Narcissa laughed without humour. "Our staff is excellent, Severus, you know that, and more than capable of preparing a worthy meal even with only a few hours notice. What would be the point of having them if I had to monitor their every movement? We were just picking up a few things for Draco."
"Then you are prepared to do what is necessary to uphold the honour of the Malfoy name?"
"Of course, sir." Better than I'd feared I'd be, thanks to your inadvertent warning.
“On your way, Draco," Narcissa interjected, "As much as I've enjoyed our afternoon together, your professor is correct; you have Important People to meet.”
"Of course, Mother. Good afternoon, sir." They seemed too casual, too meaningless, to be the last words he'd likely ever say to two of the most important people in his life, but they would have to suffice.

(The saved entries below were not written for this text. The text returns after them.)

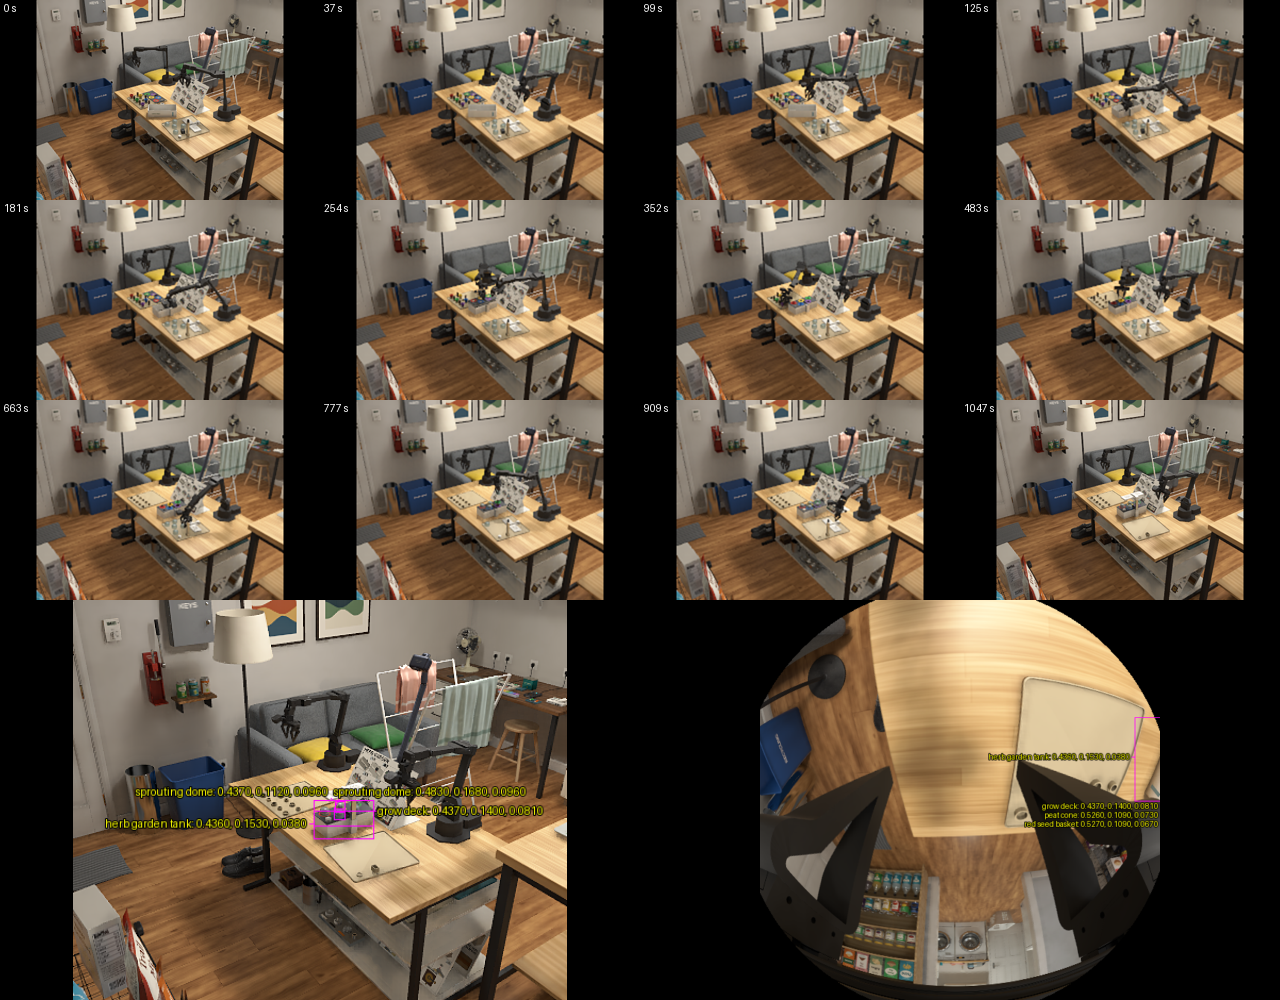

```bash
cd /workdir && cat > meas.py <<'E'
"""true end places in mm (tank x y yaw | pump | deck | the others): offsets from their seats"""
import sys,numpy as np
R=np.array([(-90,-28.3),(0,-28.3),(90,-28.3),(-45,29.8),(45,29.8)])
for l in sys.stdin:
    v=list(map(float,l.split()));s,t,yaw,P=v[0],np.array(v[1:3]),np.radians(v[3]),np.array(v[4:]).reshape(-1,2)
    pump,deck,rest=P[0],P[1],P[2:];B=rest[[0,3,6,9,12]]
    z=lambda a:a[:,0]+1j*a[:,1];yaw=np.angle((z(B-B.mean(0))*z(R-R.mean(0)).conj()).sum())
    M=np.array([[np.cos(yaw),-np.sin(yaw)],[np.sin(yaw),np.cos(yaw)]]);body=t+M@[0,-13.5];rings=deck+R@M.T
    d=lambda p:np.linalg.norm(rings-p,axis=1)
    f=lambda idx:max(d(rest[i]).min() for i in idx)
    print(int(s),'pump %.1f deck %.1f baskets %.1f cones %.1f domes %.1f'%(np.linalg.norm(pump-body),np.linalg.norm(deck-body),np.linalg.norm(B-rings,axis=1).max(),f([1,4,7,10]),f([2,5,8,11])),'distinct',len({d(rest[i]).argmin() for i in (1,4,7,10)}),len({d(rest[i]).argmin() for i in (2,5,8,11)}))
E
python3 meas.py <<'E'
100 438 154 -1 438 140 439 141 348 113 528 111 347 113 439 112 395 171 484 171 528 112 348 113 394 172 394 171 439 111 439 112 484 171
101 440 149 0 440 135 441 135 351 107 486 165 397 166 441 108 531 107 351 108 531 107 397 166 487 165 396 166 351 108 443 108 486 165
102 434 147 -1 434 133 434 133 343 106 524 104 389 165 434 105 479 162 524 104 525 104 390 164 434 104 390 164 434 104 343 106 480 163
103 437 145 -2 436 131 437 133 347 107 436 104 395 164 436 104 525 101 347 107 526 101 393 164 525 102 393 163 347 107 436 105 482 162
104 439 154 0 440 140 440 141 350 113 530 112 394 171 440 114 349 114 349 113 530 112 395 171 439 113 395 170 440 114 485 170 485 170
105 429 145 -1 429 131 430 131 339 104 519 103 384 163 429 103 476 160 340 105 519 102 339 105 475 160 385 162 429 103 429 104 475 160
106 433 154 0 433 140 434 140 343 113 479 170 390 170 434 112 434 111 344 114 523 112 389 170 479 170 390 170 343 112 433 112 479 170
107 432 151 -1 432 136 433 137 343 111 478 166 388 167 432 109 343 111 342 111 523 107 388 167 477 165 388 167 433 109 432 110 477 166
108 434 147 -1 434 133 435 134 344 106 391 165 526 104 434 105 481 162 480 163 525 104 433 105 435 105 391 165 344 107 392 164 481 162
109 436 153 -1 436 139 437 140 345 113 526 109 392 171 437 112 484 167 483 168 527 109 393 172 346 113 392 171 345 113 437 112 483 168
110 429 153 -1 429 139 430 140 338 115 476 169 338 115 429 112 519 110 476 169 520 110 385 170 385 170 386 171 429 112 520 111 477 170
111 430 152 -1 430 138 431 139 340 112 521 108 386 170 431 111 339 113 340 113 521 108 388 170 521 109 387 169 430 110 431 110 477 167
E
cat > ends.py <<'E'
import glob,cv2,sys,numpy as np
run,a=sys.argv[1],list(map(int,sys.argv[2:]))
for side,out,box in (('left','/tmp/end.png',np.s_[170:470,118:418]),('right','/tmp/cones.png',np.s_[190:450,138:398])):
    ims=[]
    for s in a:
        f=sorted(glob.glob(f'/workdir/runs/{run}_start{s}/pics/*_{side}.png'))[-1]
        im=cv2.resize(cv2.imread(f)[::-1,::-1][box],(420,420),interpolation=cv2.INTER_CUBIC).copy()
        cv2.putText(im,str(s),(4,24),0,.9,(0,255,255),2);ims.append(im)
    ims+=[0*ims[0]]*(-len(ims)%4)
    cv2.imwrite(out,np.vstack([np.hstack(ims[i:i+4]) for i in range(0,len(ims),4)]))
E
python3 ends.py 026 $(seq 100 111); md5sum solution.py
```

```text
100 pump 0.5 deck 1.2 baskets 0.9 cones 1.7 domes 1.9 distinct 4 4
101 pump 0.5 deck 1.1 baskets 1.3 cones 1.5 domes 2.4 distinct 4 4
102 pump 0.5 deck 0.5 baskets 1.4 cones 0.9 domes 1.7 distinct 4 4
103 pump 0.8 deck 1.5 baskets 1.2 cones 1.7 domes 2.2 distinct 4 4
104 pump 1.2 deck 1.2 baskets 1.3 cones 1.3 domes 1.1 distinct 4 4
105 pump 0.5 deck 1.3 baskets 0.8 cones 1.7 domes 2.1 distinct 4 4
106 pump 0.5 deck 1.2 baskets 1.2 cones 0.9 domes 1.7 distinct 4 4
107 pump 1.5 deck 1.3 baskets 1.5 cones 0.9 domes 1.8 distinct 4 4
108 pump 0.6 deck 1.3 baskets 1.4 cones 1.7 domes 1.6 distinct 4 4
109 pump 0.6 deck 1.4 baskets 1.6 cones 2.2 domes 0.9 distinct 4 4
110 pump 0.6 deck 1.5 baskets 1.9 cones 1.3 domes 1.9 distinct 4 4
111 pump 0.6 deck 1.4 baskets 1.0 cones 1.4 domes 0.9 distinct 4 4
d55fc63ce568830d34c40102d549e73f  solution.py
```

He watched gratefully as his mother unobtrusively steered Snape away from the fireplace, engaging him in conversation about his plans for the remainder of the holidays.
Hoping he'd read his mother's signals correctly, Draco spoke the unfamiliar Floo address quietly, but he needn't have bothered. From the Floo, he was able to see - though he was the only one who could - his mother flick her wand towards the bar-keep, and Draco's words were lost in the shattering of glass as he was swallowed by the green flame.